4. D'une part, il ressort des pièces du dossier que Mme A... est sans emploi et que M. H... exerce à titre intérimaire en qualité de maçon. Les revenus déclarés par M. H... au titre de l'année 2017 s'élevaient à 9 255 euros, dont 5 728 euros versés par Pôle emploi. Ils étaient de 18 758 euros pour l'année 2018, soit une moyenne mensuelle de 1 563 euros par mois, dont 12 262 euros de revenus d'activité, 5 728,94 euros d'allocation d'aide au retour à l'emploi et 1 362 euros d'indemnités journalières versées par la caisse primaire d'assurance maladie à la suite d'un accident du travail survenu le 24 octobre 2018. Il percevait, en 2019, entre 1 579 et 1 629,36 euros net par mois d'indemnités journalière versées par la caisse primaire d'assurance maladie, ainsi que 260 euros par mois versés l'AG2R La Mondiale.

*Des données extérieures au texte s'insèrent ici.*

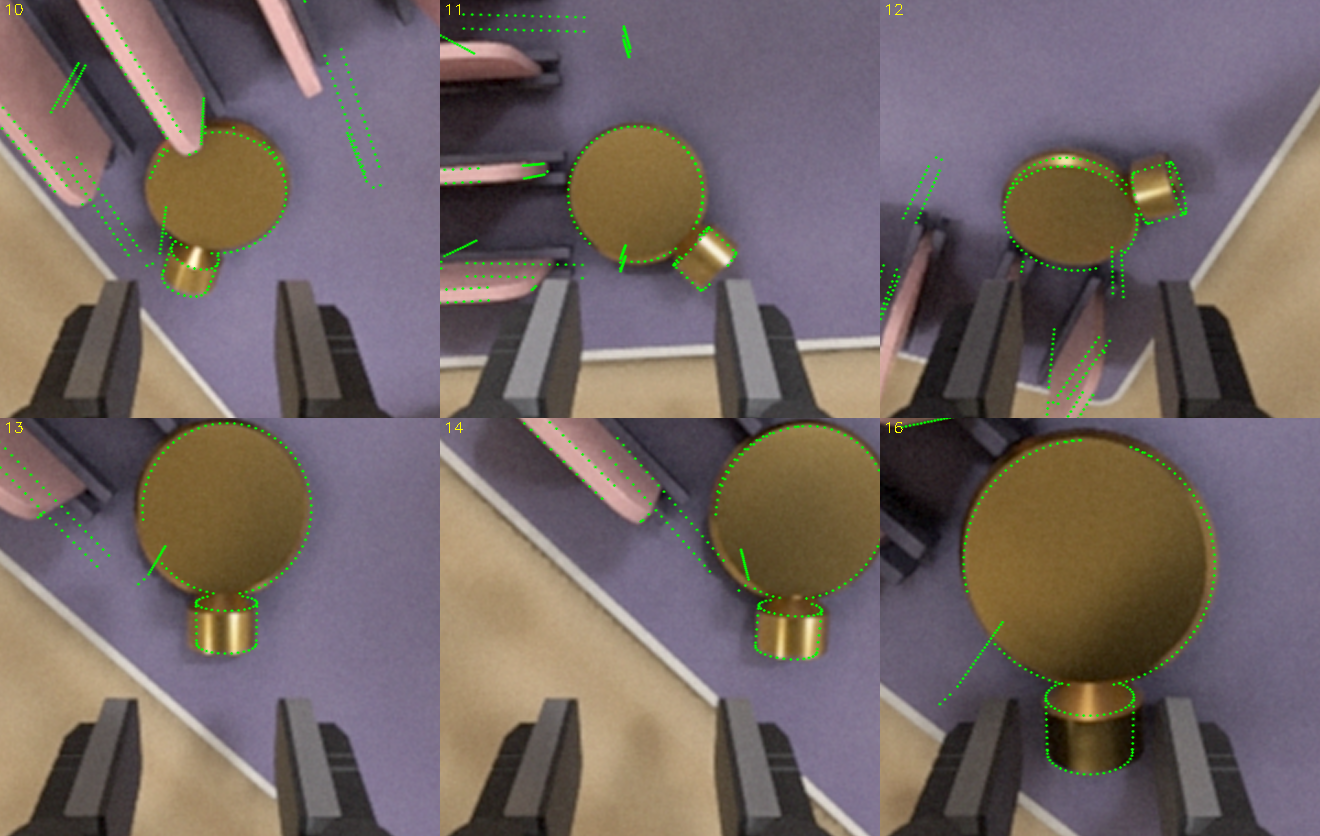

Il ressort également des pièces du dossier que le loyer mensuel du requérant s'élevait en mars 2019 à 339 euros par mois, après déduction de l'allocation personnalisée au logement, et qu'il est débiteur d'une pension alimentaire mensuelle de 270 euros afin de pourvoir aux besoins et à l'entretien de ses trois enfants mineurs issus d'une précédente union, dont la résidence a été fixée au domicile de leur mère, et qui rendent visite au requérant un week-end sur deux et la moitié des vacances scolaires. Dans ces conditions, M. H..., eu égard à la composition de son foyer, doit être regardé comme justifiant de ressources suffisantes pour accueillir la jeune C....

5. D'autre part, il n'est pas contesté par le ministre de l'intérieur que le logement des requérants, à savoir un appartement de type 4 d'une surface habitable de 74 mètres carrés, est d'une taille suffisante pour accueillir la jeune C... en plus des trois enfants de M. H... un week-end sur deux et la moitié des vacances scolaires.

6. Enfin, ainsi qu'il a été dit, l'intérêt d'un enfant est en principe de vivre auprès de la personne qui, en vertu d'une décision de justice qui produit des effets juridiques en France, telle que le jugement du tribunal de Sidi Ali du 13 janvier 2019, est titulaire à son égard de l'autorité parentale. Le ministre de l'intérieur, en se bornant à soutenir que la jeune C... n'est pas dépourvue d'attaches familiales en Algérie, que rien ne prouve que les parents de la jeune fille seraient dans l'incapacité de subvenir à ses besoins, que M. H... pourrait lui rendre visite en Algérie et qu'il n'apporte pas la preuve qu'il assure actuellement la prise en charge matérielle de la jeune C..., n'établit pas de considérer que, par exception au principe qui vient d'être rappelé, l'intérêt de l'enfant ne serait pas de vivre avec M. H....

7. Par conséquent, la commission de recours contre les décisions de refus de visa d'entrée en France n'a pu légalement estimer que l'intérêt de l'enfant était de demeurer dans son pays d'origine.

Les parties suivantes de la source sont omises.